Benim ülkemin mutfağının menfaatleri sizin şahsi menfaatlerinizden daha önemlidir. Kendinizi şahsiyetinizi, onurunuzu satabilirsiniz beni, bizi ilgilendirmez…. Ama benim, bizim ülkemizin mutfağını, özelliklerini, korumayıp, geleneksel lezzetlerimizi; İsrail, Fransa, Almanya, İtalya, Hollanda’nın ürettiği hazır markalara indekslemeye çalışırsanız sizinle her kulvarda ve her şekilde uğraşırım….
Acaba Başka Mutfaklara Özenti Bir Hastalık 'mı Sizce? Söz konusu bu şahsiyetsiz ve onursuz Türkiye düşmanı, mutfağımızın 2000 yıllık lezzetlerini kendi hazır marka ürünlerine endekslemek isteyen markalar;
Birinin altına 2 yıllığına Mercedes vermişler diğerinin altına 2 yıllığına Peugeot, bir diğerinin altına ise yine 2 yıllığına Nissan marka araba. Bildiğim kadar ile bu markalar le sizin aranızda baba oğul bağı yok, akraba olma ihtimali yok. O zaman bu hediyeler size niye geliyor?
Hiç lafımı da esirgemiyorum üstüne alınan suçludur, yarası olan gocunur. Bu işleri kim yapıyorsa sözlerimin muhatabı odur… Kuyuya çıkarasınız diye taş atmıyorum ben. Kuyuya çıkarmak için uğraşsınlar diye taşı atanı akli başına gelsin diye ben kuyuya atıyorum bu yazımla…
Ülkemde Türk mutfağından görünüşte o yabancı ülke mutfaklarının ve market raflarında hazır sos ve ürünlerinin şarkılarını söylediğiniz için! Orkestra ve saz arkadaşlarınız da sizi alkışlayanlar! Ama o sizi alkışlayanlar kardeşlerim iyi niyetli, çünkü gerçeği bilmiyorlar. “COK SAFLAR” Çünkü ceplerine giren bir lira bile yok. Size inanmışlar. Ama siz de deveyi hamudu ile yutmayın be kardeşim…
Birine 2 yıllığına çengelde ev, diğerine 30.000 baskı kitap, editör, vs. bir diğerine 45.000 baskı kitap, Masrafları, bir diğerine, yabancı zincir marka restoran dan küçücük bir % ortaklık… hangi birini diyeyim… Bizde hain bitmez…. Siyasette de, meslekte de, caddede de sokakta da…. Sözüm ağırdır biliyorum. Ama mutfağımın hainisiniz kardeşim… Kefereye küfretmek günah değildir!
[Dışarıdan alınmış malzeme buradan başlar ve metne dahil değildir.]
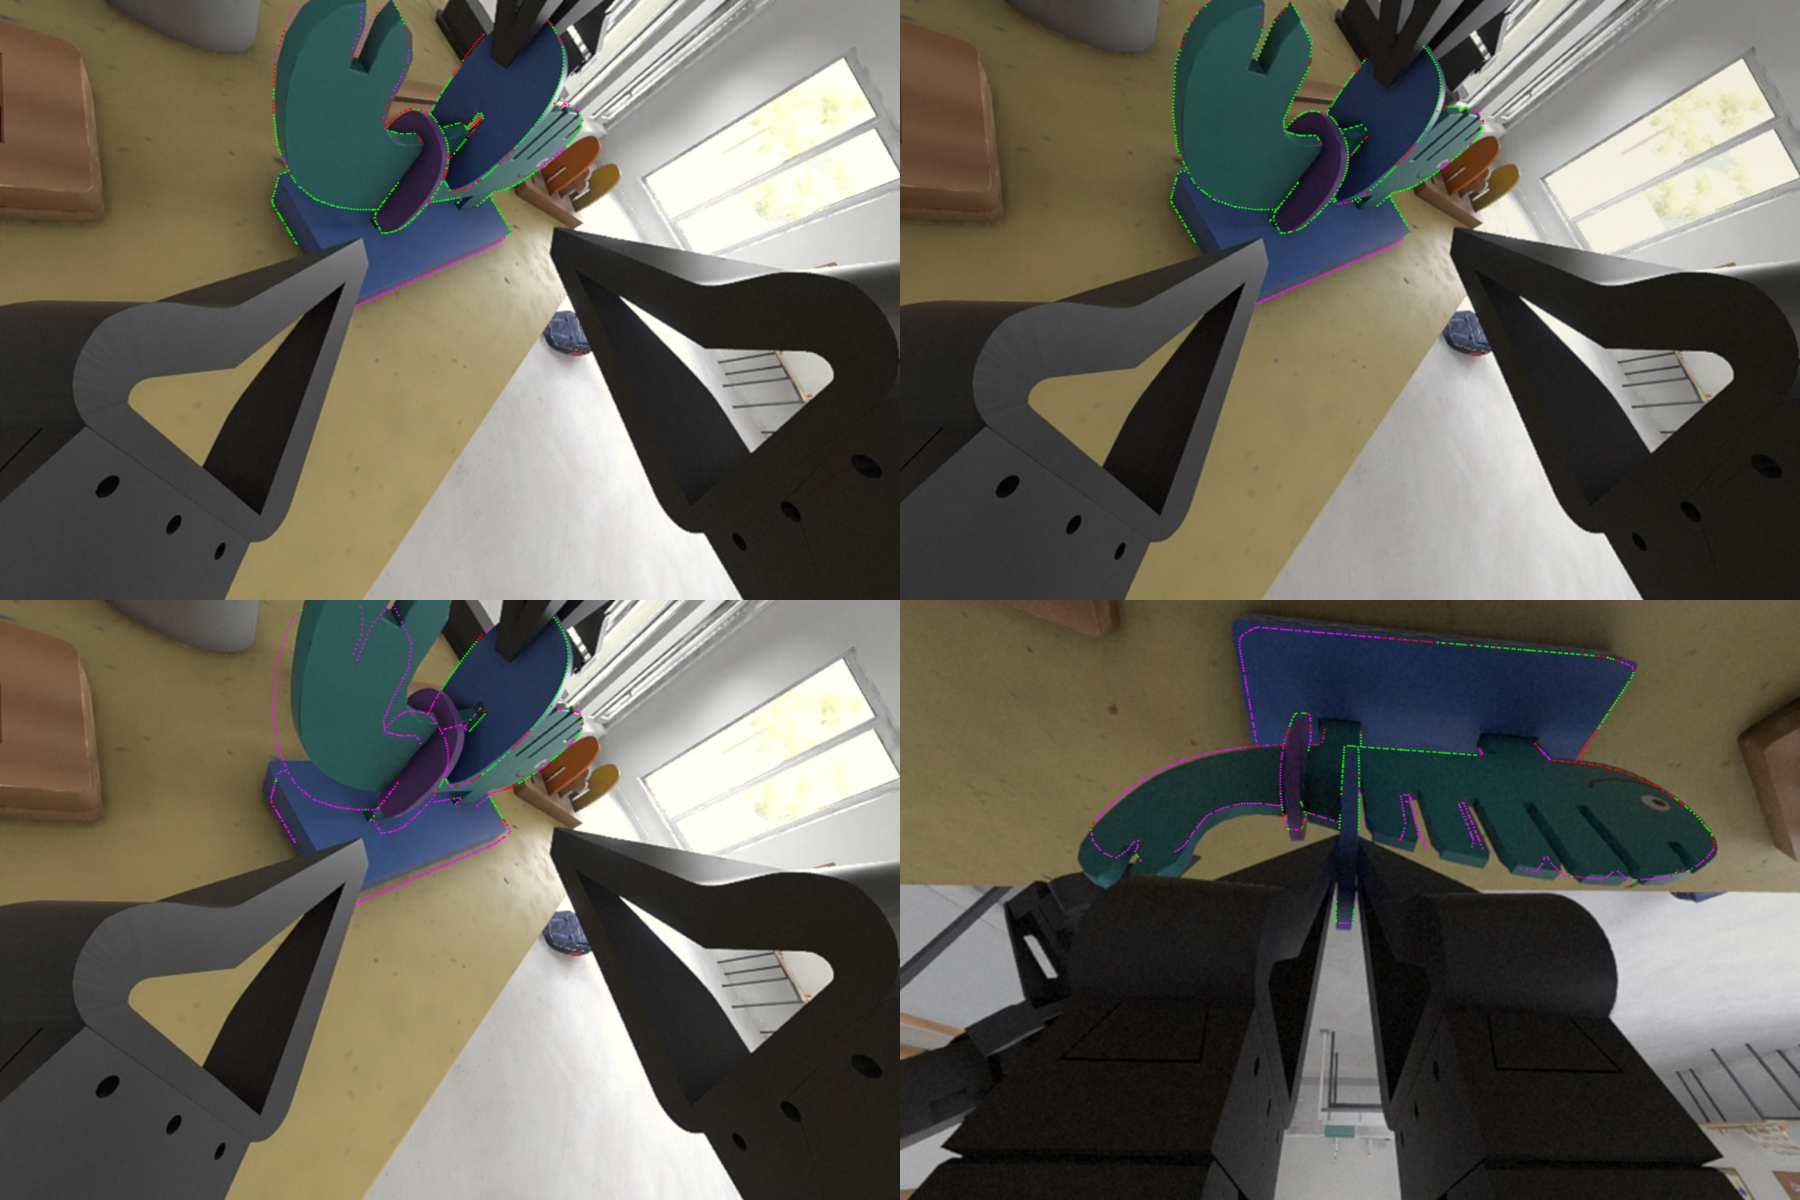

Sözüm muhatabınadır herkes kendini çok iyi bilir, herkes herkesi de camiada çok iyi bilir esasında ama bazı konuları ve kişileri görmek ve bilmek istemezler nedense. Ben bilmem gerektiği kadarını bildiğime inanıyorum ve diyorum ki daha fazlası, daha fazlasında saklı;
Niyedir bilmem ama bana ait olan kullandığım ve faydalandığım her şeyi ben aldım. Acaba bana niye vermediler, veremediler bu promosyonları? Unutmayın; rahmetli Nejat Uygur tiyatrosundaki gibi; bu karakolda sizden kültürlü birileri var! İsin acı olan kısmı onu canınız sıkılınca istediğiniz yere sürgün edemeyeceğiniz biri var… sözüm ülkemdeki mutfak camiasının kurum ve kuruluşlarındaki en alt yetkilisinden en üst yetkilisine kadar geçerlidir…
Mutfağımızda ve
camiamızda zor bir imtihan yılı olmakla beraber, Siz hain olduktan sonra kucaklayan çok olur, siz onursuz olduktan sonra kendine ve şahsiyetinize göre onurlandıran çok olur, siz essek olduktan sonra sırtınıza semer vuran çok olur, siz onların şarkılarını söylediğiniz sürece ağzınıza gem takan çok olur, siz birilerinin yaverliğini yapmaya meyilli olduğunuz takdirde size görev veren çok olur, siz sizden olanları tuzağa düşürmek istediğiniz sürece (ağa bağlanarak öten ve diğer keklikleri sesi ile tuzağa çağıran hain keklik misali) sizlere promosyon veren çok olur…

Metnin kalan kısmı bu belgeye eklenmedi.